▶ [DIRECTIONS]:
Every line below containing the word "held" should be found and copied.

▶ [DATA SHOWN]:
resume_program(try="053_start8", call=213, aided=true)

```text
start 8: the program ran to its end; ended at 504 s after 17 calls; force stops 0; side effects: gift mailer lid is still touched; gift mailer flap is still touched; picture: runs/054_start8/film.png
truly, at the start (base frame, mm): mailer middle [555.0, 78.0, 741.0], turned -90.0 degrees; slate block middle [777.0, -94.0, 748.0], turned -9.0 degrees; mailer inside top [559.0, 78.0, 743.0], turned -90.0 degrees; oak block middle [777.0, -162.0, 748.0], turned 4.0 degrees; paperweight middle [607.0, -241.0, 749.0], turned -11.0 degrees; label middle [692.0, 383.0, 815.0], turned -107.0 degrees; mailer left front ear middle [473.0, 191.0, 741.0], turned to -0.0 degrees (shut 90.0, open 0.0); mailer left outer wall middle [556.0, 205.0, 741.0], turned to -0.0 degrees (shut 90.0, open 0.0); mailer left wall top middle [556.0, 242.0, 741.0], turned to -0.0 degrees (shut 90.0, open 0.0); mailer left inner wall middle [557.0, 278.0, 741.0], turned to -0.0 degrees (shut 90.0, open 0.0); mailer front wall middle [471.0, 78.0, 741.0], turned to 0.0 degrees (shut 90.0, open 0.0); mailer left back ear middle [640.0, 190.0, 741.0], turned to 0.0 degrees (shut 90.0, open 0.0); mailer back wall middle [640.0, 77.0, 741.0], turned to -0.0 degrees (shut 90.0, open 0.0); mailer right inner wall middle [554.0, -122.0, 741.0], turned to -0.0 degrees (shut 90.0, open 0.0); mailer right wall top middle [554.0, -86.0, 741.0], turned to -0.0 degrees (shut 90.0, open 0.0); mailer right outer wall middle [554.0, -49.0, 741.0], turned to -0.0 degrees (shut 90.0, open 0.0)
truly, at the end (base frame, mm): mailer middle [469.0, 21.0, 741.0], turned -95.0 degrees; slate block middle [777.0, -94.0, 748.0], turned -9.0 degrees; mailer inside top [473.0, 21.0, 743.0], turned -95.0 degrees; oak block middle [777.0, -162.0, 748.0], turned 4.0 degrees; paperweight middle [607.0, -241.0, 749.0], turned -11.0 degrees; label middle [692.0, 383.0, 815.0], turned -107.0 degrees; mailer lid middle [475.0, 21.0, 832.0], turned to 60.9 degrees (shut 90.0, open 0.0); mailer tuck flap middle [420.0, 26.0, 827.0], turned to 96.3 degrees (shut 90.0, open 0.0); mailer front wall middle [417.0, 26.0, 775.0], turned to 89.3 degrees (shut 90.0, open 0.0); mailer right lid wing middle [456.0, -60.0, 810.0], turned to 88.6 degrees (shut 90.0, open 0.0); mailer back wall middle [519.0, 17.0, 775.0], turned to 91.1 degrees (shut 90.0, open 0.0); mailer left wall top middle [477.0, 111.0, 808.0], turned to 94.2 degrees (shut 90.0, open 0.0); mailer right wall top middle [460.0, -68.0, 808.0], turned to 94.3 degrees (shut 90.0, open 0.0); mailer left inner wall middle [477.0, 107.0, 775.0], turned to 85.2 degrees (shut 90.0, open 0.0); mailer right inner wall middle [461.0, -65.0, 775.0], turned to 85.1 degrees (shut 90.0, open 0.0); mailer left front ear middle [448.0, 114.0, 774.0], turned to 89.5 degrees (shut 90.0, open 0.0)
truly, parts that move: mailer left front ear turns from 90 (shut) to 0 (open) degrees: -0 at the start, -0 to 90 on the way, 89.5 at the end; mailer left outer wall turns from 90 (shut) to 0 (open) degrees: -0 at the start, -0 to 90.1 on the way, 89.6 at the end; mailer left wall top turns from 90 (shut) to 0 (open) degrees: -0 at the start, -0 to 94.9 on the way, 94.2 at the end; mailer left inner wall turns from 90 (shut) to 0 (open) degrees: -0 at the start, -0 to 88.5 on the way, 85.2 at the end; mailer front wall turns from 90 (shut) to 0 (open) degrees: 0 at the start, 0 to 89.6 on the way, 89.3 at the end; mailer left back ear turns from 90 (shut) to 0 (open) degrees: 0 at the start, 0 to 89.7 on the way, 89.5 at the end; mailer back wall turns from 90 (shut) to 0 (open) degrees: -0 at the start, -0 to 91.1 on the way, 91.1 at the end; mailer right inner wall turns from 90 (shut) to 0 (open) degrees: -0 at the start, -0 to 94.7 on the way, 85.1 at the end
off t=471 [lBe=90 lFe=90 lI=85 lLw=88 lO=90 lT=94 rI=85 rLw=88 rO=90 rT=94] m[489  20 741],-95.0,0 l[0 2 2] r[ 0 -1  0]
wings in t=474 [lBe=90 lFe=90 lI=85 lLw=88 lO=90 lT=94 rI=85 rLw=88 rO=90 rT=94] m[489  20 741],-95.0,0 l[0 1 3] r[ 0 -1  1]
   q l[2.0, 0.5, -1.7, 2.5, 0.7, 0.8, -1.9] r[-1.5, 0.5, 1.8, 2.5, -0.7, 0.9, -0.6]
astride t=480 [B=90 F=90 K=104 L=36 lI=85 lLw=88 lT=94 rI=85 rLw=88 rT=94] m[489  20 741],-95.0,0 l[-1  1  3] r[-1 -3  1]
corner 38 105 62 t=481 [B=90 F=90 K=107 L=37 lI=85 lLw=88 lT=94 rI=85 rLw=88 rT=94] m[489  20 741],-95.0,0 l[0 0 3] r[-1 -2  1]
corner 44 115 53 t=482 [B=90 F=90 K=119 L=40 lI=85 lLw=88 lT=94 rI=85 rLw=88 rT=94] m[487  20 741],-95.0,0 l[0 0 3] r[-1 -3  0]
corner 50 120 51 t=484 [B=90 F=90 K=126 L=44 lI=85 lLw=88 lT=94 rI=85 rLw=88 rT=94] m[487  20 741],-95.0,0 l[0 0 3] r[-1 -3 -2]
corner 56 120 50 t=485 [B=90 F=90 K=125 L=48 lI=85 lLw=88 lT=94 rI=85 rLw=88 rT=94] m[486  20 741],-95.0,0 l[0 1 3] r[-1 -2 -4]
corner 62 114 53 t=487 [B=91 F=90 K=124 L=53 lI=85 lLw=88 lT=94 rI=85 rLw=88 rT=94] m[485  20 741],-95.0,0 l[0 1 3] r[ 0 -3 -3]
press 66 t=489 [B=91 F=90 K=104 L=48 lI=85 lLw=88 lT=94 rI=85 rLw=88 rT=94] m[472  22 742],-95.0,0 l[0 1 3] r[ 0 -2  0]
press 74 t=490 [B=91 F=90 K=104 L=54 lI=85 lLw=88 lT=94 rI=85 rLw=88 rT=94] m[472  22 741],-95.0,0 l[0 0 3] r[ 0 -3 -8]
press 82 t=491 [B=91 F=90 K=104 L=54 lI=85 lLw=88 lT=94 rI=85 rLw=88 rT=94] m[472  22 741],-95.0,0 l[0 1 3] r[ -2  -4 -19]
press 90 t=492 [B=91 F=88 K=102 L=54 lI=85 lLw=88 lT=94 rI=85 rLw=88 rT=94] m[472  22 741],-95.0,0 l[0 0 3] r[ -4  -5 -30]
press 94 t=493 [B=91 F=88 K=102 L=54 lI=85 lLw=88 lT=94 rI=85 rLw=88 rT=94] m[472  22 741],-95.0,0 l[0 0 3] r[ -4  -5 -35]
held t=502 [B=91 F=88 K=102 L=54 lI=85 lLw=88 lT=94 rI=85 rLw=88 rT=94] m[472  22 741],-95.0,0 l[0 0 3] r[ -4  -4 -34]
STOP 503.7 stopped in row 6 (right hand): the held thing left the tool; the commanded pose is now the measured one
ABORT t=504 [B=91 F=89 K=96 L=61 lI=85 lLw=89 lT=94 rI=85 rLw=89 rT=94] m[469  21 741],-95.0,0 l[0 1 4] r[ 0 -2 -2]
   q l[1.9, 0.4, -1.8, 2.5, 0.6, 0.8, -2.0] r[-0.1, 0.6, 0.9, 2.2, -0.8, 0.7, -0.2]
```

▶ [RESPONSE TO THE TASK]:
held t=502 [B=91 F=88 K=102 L=54 lI=85 lLw=88 lT=94 rI=85 rLw=88 rT=94] m[472  22 741],-95.0,0 l[0 0 3] r[ -4  -4 -34]
STOP 503.7 stopped in row 6 (right hand): the held thing left the tool; the commanded pose is now the measured one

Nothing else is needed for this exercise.